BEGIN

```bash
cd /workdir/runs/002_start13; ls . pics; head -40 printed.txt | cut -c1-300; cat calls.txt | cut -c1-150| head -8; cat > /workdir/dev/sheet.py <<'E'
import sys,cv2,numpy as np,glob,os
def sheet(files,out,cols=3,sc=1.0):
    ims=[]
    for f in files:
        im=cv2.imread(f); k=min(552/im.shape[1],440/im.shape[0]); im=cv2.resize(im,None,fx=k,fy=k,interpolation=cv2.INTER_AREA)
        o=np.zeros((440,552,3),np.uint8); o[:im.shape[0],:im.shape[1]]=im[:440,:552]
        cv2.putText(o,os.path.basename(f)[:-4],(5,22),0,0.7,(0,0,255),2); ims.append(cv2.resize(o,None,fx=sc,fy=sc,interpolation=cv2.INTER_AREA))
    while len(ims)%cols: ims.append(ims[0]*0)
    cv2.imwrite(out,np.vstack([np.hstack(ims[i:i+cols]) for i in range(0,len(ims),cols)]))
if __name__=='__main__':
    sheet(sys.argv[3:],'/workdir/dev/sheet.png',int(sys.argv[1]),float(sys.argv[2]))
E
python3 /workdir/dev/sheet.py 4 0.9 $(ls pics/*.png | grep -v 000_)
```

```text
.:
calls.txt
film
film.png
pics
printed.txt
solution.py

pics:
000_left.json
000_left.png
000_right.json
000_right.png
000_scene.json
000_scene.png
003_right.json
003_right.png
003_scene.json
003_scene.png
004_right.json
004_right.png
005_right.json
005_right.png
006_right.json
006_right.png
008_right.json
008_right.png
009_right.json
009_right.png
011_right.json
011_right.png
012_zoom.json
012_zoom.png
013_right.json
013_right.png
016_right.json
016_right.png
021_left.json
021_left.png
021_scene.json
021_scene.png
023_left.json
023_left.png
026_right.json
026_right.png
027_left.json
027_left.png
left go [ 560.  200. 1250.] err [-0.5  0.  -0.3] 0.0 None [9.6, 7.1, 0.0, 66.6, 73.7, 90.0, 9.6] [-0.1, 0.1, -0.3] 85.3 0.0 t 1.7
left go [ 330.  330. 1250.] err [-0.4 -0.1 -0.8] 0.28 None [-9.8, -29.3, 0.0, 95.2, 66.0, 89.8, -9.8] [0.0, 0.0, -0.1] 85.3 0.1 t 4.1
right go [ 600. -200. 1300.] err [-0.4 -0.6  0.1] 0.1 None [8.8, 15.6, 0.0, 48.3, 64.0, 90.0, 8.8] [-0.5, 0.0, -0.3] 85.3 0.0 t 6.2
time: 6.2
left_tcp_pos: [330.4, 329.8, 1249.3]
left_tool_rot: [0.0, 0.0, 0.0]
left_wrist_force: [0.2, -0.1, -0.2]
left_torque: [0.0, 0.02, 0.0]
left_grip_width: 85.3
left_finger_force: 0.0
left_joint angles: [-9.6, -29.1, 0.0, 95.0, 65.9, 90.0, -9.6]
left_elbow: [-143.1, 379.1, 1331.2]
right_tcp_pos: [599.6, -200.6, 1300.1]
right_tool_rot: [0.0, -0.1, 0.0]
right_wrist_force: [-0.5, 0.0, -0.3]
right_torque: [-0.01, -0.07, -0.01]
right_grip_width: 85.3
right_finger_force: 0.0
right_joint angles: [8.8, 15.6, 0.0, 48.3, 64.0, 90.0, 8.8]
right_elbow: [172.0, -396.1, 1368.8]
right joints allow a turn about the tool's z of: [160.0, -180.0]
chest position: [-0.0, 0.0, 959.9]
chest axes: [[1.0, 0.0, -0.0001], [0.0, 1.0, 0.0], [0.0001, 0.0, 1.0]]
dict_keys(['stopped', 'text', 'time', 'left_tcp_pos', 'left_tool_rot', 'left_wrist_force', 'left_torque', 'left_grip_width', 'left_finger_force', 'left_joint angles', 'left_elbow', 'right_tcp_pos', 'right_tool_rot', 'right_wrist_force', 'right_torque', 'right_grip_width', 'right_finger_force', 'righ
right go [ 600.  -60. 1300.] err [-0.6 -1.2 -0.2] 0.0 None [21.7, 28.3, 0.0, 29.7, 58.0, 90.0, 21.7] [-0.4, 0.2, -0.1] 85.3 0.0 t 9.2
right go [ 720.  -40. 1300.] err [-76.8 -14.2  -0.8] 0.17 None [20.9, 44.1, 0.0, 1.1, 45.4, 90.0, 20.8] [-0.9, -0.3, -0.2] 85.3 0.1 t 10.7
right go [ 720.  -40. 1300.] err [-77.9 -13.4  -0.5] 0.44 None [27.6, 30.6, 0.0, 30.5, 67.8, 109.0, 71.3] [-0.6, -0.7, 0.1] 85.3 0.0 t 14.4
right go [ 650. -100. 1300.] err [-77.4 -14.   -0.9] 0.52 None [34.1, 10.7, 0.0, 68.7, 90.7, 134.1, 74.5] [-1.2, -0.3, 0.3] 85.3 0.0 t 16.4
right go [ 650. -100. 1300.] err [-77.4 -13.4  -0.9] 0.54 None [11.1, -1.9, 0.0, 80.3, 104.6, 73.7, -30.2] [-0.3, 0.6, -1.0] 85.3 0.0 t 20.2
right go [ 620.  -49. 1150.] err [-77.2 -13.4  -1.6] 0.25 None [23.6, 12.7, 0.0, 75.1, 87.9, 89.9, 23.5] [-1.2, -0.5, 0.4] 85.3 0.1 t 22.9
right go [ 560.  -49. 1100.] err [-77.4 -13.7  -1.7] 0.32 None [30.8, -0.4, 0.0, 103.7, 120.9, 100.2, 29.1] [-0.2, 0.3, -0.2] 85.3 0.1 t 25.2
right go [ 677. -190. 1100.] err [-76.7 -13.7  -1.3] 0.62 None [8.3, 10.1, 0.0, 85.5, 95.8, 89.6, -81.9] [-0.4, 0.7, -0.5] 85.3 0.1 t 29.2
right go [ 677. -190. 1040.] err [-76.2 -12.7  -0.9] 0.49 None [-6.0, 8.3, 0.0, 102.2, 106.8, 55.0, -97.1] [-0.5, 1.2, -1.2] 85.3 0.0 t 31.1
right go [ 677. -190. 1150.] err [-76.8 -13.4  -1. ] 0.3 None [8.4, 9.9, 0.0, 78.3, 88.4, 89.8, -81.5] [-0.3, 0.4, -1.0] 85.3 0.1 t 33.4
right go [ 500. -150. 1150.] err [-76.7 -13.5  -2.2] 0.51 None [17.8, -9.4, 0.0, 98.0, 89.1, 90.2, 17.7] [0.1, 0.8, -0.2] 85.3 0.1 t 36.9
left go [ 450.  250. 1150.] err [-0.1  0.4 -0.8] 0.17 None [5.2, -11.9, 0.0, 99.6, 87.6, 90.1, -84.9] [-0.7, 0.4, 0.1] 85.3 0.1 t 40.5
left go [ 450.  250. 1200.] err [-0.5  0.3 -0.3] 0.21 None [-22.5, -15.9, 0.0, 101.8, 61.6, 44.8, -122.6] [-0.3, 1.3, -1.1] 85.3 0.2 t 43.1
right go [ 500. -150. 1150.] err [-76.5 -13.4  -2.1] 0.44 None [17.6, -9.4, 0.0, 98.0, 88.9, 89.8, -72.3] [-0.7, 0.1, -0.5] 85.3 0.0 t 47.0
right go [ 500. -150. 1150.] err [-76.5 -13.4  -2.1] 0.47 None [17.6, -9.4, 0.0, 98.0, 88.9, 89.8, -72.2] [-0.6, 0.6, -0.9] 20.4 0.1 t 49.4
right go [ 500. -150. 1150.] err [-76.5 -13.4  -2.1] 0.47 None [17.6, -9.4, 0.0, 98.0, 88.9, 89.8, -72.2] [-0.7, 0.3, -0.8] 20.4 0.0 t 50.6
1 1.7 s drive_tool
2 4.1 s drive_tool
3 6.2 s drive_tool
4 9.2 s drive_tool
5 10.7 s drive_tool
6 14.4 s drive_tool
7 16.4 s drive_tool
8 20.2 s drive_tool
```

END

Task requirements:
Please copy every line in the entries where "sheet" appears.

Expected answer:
cd /workdir/runs/002_start13; ls . pics; head -40 printed.txt | cut -c1-300; cat calls.txt | cut -c1-150| head -8; cat > /workdir/dev/sheet.py <<'E'
def sheet(files,out,cols=3,sc=1.0):
    sheet(sys.argv[3:],'/workdir/dev/sheet.png',int(sys.argv[1]),float(sys.argv[2]))
python3 /workdir/dev/sheet.py 4 0.9 $(ls pics/*.png | grep -v 000_)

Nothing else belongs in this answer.